“For him?”
“For him,” he said. Then after a pause, “And because I don’t want to be the worst thing I ever did.”
You looked at him for a long moment.
Then nodded.
That was enough.
Not reunion.
Not romance.
Not a family rebuilt in the shape he destroyed.
Something healthier.
Truth with distance.
Peace with boundaries.
The original folder stayed with you for the rest of your life.
Not because you wanted to live in the past.
Because it reminded you of the woman who walked into that divorce office twelve days after giving birth, body aching, heart broken, baby asleep on her chest, and refused to let anyone call her weak.
Sometimes, when clients sat across from you saying, “I don’t have anything, just some screenshots,” you would smile gently and say, “That’s how folders begin.”
Then you would help them build one.
So if anyone asks what happened after you arrived at the divorce office with a twelve-day-old baby and found Santiago sitting there with his mistress, tell them this.
He thought exhaustion would make you obedient.
He thought motherhood would make you easier to scare.
He thought Clara’s presence would humiliate you.

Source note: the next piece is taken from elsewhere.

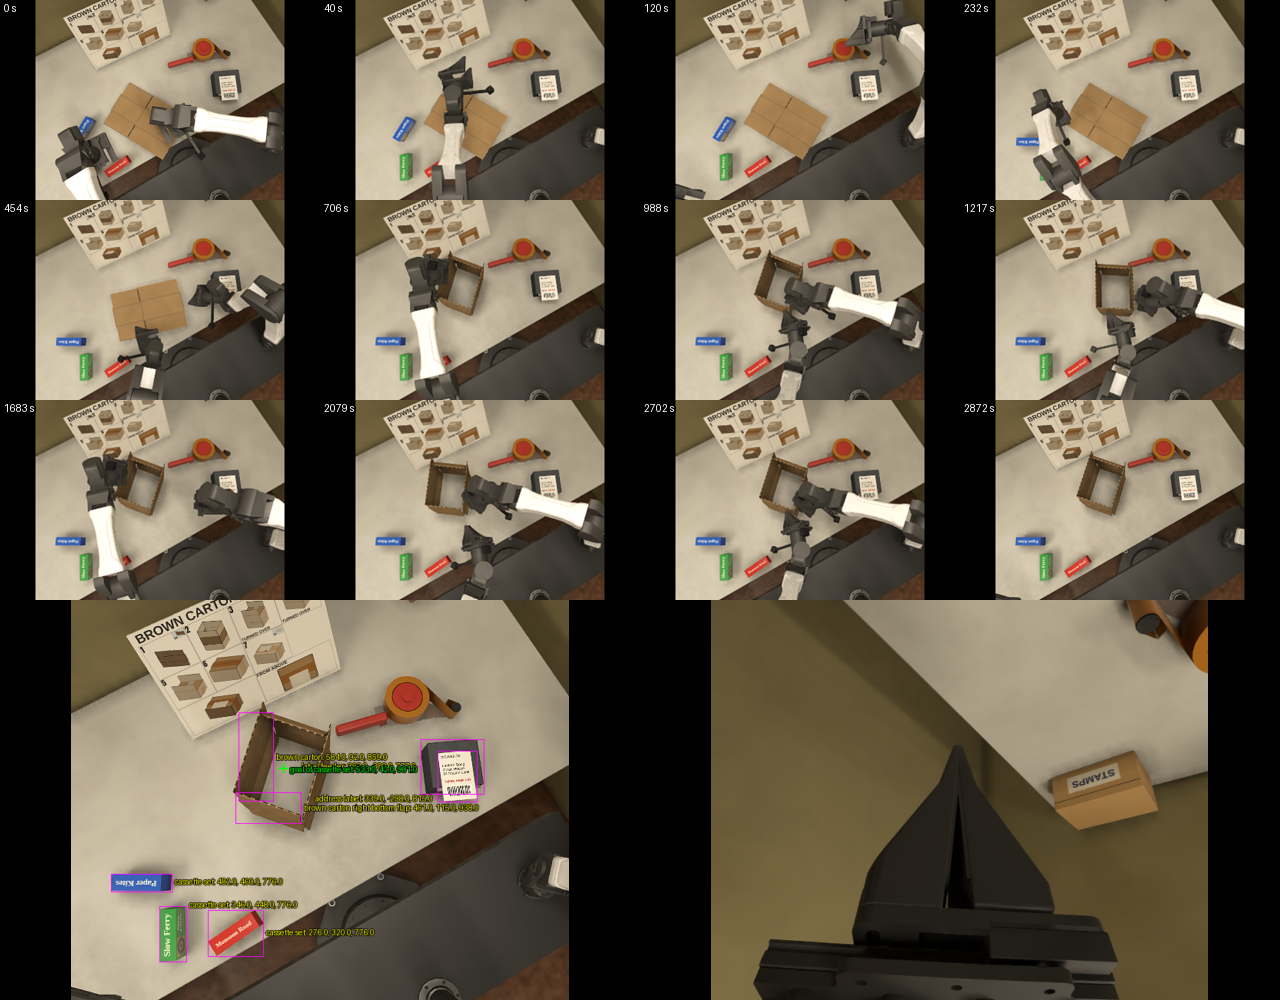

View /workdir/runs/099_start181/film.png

He thought calling you unstable would erase the truth.
But you had messages.
You had bank records.
You had hotel receipts.
You had emails.
You had the one thing men like Santiago forget tired women can still carry.
Proof.
And by the end of that meeting, the mistress had stopped smiling, the lawyer had stopped believing his own client, the father who missed the birth had lost control of the story, and the mother everyone underestimated walked out with her baby, her dignity, and the beginning of a life no one else would ever be allowed to sign away.